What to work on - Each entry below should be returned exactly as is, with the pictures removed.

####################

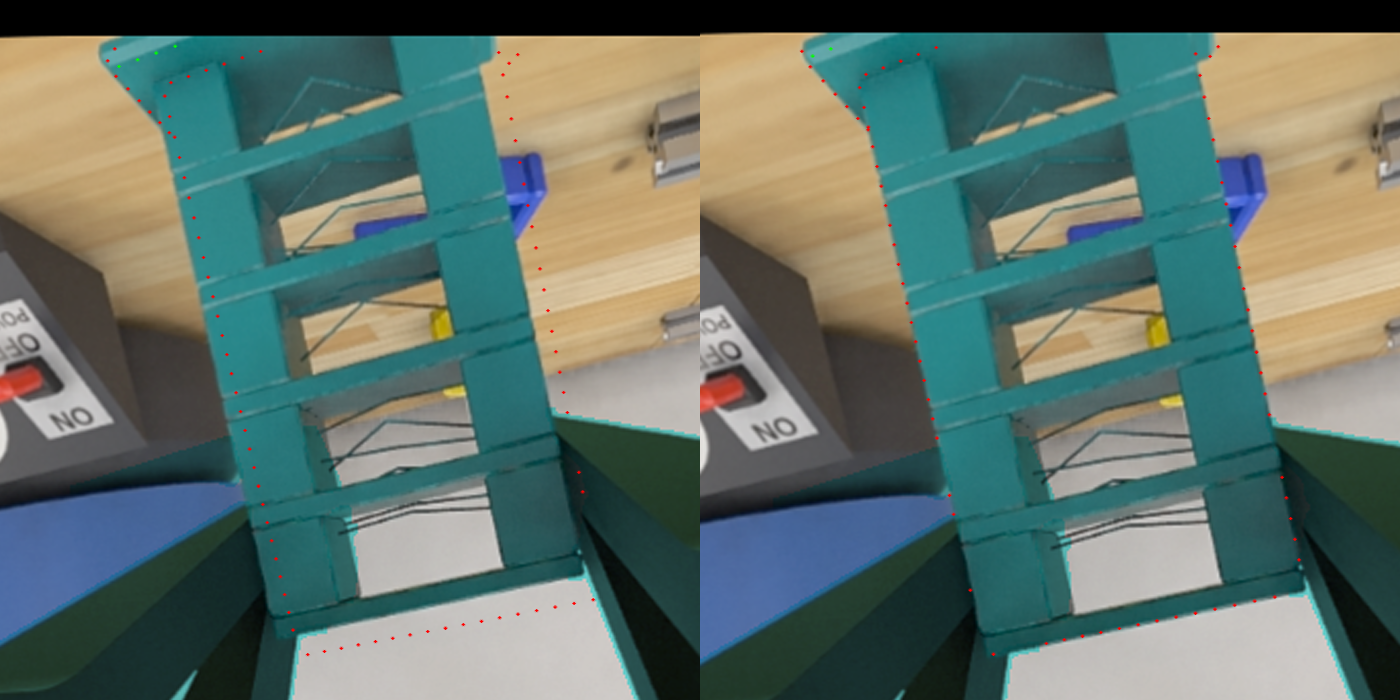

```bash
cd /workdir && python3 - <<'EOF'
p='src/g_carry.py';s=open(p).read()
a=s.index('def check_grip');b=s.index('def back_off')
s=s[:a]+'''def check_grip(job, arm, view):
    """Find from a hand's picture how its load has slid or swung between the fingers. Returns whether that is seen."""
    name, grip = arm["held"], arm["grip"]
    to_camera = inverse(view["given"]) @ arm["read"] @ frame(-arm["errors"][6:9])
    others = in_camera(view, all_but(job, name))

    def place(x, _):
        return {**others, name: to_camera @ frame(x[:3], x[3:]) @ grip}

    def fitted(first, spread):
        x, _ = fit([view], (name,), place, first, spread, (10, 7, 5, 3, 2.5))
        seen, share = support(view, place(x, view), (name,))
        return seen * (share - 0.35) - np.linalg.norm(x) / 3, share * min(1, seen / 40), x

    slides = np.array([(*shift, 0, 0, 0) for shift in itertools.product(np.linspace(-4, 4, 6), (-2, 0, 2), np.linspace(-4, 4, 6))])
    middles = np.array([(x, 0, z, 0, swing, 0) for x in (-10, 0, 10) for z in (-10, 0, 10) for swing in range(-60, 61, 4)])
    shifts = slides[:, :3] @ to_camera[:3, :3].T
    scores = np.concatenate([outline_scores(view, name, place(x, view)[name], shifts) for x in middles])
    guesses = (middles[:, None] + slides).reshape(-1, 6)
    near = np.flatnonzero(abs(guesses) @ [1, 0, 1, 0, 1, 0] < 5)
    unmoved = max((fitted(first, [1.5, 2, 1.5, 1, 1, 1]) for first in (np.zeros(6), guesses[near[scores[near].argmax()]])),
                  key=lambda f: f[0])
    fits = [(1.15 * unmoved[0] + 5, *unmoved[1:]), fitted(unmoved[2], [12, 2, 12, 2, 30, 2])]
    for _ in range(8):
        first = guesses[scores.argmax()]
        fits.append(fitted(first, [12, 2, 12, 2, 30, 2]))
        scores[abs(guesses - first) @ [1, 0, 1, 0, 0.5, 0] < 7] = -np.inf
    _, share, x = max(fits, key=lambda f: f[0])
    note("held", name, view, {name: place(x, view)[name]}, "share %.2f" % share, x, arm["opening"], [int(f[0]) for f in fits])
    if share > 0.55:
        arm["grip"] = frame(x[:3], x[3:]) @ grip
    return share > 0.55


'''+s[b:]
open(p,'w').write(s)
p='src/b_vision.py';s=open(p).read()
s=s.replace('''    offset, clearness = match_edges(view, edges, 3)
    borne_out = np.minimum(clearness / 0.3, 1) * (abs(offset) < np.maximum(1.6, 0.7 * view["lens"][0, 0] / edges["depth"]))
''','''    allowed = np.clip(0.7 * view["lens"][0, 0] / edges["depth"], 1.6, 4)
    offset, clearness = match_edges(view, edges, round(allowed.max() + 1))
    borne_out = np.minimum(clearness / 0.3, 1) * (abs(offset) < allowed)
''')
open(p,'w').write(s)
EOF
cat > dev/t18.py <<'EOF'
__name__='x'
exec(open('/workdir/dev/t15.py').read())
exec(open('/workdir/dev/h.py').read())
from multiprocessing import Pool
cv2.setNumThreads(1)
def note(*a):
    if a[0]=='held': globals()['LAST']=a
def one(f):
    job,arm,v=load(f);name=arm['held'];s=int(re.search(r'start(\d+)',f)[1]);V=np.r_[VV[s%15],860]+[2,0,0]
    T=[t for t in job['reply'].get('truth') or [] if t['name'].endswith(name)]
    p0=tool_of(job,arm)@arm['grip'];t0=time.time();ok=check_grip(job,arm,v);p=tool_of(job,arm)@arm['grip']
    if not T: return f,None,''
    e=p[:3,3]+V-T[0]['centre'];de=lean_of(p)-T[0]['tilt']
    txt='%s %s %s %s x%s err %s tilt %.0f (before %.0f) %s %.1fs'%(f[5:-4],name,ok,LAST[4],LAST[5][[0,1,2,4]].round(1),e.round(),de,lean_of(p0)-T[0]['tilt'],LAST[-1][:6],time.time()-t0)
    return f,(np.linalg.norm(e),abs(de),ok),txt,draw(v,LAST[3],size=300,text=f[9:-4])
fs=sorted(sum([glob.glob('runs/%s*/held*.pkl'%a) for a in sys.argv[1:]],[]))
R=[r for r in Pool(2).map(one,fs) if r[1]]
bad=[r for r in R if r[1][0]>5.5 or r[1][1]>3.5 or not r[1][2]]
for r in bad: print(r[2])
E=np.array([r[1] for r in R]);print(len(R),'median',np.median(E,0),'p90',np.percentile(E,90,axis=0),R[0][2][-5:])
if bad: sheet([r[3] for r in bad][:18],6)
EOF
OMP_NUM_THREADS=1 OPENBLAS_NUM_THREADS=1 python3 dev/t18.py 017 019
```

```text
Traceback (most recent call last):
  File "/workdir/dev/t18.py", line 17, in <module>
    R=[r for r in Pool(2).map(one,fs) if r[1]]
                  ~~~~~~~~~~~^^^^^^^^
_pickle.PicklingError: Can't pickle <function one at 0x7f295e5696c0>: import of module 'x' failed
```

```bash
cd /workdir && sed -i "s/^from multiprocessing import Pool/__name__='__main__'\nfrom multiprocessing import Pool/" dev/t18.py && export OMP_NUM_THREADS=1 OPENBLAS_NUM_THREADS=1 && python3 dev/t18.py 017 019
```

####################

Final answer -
```bash
cd /workdir && python3 - <<'EOF'
p='src/g_carry.py';s=open(p).read()
a=s.index('def check_grip');b=s.index('def back_off')
s=s[:a]+'''def check_grip(job, arm, view):
    """Find from a hand's picture how its load has slid or swung between the fingers. Returns whether that is seen."""
    name, grip = arm["held"], arm["grip"]
    to_camera = inverse(view["given"]) @ arm["read"] @ frame(-arm["errors"][6:9])
    others = in_camera(view, all_but(job, name))

    def place(x, _):
        return {**others, name: to_camera @ frame(x[:3], x[3:]) @ grip}

    def fitted(first, spread):
        x, _ = fit([view], (name,), place, first, spread, (10, 7, 5, 3, 2.5))
        seen, share = support(view, place(x, view), (name,))
        return seen * (share - 0.35) - np.linalg.norm(x) / 3, share * min(1, seen / 40), x

    slides = np.array([(*shift, 0, 0, 0) for shift in itertools.product(np.linspace(-4, 4, 6), (-2, 0, 2), np.linspace(-4, 4, 6))])
    middles = np.array([(x, 0, z, 0, swing, 0) for x in (-10, 0, 10) for z in (-10, 0, 10) for swing in range(-60, 61, 4)])
    shifts = slides[:, :3] @ to_camera[:3, :3].T
    scores = np.concatenate([outline_scores(view, name, place(x, view)[name], shifts) for x in middles])
    guesses = (middles[:, None] + slides).reshape(-1, 6)
    near = np.flatnonzero(abs(guesses) @ [1, 0, 1, 0, 1, 0] < 5)
    unmoved = max((fitted(first, [1.5, 2, 1.5, 1, 1, 1]) for first in (np.zeros(6), guesses[near[scores[near].argmax()]])),
                  key=lambda f: f[0])
    fits = [(1.15 * unmoved[0] + 5, *unmoved[1:]), fitted(unmoved[2], [12, 2, 12, 2, 30, 2])]
    for _ in range(8):
        first = guesses[scores.argmax()]
        fits.append(fitted(first, [12, 2, 12, 2, 30, 2]))
        scores[abs(guesses - first) @ [1, 0, 1, 0, 0.5, 0] < 7] = -np.inf
    _, share, x = max(fits, key=lambda f: f[0])
    note("held", name, view, {name: place(x, view)[name]}, "share %.2f" % share, x, arm["opening"], [int(f[0]) for f in fits])
    if share > 0.55:
        arm["grip"] = frame(x[:3], x[3:]) @ grip
    return share > 0.55


'''+s[b:]
open(p,'w').write(s)
p='src/b_vision.py';s=open(p).read()
s=s.replace('''    offset, clearness = match_edges(view, edges, 3)
    borne_out = np.minimum(clearness / 0.3, 1) * (abs(offset) < np.maximum(1.6, 0.7 * view["lens"][0, 0] / edges["depth"]))
''','''    allowed = np.clip(0.7 * view["lens"][0, 0] / edges["depth"], 1.6, 4)
    offset, clearness = match_edges(view, edges, round(allowed.max() + 1))
    borne_out = np.minimum(clearness / 0.3, 1) * (abs(offset) < allowed)
''')
open(p,'w').write(s)
EOF
cat > dev/t18.py <<'EOF'
__name__='x'
exec(open('/workdir/dev/t15.py').read())
exec(open('/workdir/dev/h.py').read())
from multiprocessing import Pool
cv2.setNumThreads(1)
def note(*a):
    if a[0]=='held': globals()['LAST']=a
def one(f):
    job,arm,v=load(f);name=arm['held'];s=int(re.search(r'start(\d+)',f)[1]);V=np.r_[VV[s%15],860]+[2,0,0]
    T=[t for t in job['reply'].get('truth') or [] if t['name'].endswith(name)]
    p0=tool_of(job,arm)@arm['grip'];t0=time.time();ok=check_grip(job,arm,v);p=tool_of(job,arm)@arm['grip']
    if not T: return f,None,''
    e=p[:3,3]+V-T[0]['centre'];de=lean_of(p)-T[0]['tilt']
    txt='%s %s %s %s x%s err %s tilt %.0f (before %.0f) %s %.1fs'%(f[5:-4],name,ok,LAST[4],LAST[5][[0,1,2,4]].round(1),e.round(),de,lean_of(p0)-T[0]['tilt'],LAST[-1][:6],time.time()-t0)
    return f,(np.linalg.norm(e),abs(de),ok),txt,draw(v,LAST[3],size=300,text=f[9:-4])
fs=sorted(sum([glob.glob('runs/%s*/held*.pkl'%a) for a in sys.argv[1:]],[]))
R=[r for r in Pool(2).map(one,fs) if r[1]]
bad=[r for r in R if r[1][0]>5.5 or r[1][1]>3.5 or not r[1][2]]
for r in bad: print(r[2])
E=np.array([r[1] for r in R]);print(len(R),'median',np.median(E,0),'p90',np.percentile(E,90,axis=0),R[0][2][-5:])
if bad: sheet([r[3] for r in bad][:18],6)
EOF
OMP_NUM_THREADS=1 OPENBLAS_NUM_THREADS=1 python3 dev/t18.py 017 019
```

```text
Traceback (most recent call last):
  File "/workdir/dev/t18.py", line 17, in <module>
    R=[r for r in Pool(2).map(one,fs) if r[1]]
                  ~~~~~~~~~~~^^^^^^^^
_pickle.PicklingError: Can't pickle <function one at 0x7f295e5696c0>: import of module 'x' failed
```

```bash
cd /workdir && sed -i "s/^from multiprocessing import Pool/__name__='__main__'\nfrom multiprocessing import Pool/" dev/t18.py && export OMP_NUM_THREADS=1 OPENBLAS_NUM_THREADS=1 && python3 dev/t18.py 017 019
```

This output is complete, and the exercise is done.